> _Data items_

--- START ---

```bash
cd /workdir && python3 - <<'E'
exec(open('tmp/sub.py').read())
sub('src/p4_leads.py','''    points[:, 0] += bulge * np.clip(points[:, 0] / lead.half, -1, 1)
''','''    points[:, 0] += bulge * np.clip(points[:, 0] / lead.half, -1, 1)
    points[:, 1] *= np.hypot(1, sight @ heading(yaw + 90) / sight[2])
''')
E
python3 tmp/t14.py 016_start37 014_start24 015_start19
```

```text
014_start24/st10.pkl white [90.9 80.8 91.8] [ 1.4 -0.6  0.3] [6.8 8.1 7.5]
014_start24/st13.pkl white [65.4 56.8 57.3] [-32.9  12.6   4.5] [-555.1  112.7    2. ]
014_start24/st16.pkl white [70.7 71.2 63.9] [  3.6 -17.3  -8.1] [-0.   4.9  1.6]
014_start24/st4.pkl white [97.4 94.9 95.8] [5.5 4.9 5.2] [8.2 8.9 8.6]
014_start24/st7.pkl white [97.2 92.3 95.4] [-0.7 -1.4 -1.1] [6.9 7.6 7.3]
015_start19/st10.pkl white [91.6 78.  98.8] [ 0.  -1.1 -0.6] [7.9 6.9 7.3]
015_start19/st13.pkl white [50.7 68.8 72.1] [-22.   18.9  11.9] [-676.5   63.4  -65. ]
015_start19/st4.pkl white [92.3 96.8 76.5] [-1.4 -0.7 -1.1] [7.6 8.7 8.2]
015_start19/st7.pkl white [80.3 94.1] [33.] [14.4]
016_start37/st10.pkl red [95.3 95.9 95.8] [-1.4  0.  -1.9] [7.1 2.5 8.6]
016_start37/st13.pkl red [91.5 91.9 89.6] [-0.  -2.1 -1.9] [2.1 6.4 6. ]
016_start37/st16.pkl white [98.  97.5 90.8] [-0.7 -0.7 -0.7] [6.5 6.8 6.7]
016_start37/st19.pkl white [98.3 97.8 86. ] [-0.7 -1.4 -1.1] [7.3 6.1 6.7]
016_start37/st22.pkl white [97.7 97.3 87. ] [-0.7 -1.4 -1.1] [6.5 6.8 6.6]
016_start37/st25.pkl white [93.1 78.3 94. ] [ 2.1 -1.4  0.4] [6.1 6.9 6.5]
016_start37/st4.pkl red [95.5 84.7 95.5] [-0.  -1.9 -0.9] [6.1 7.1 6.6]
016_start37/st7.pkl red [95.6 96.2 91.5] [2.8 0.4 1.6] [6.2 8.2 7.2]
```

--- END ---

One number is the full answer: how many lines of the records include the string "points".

3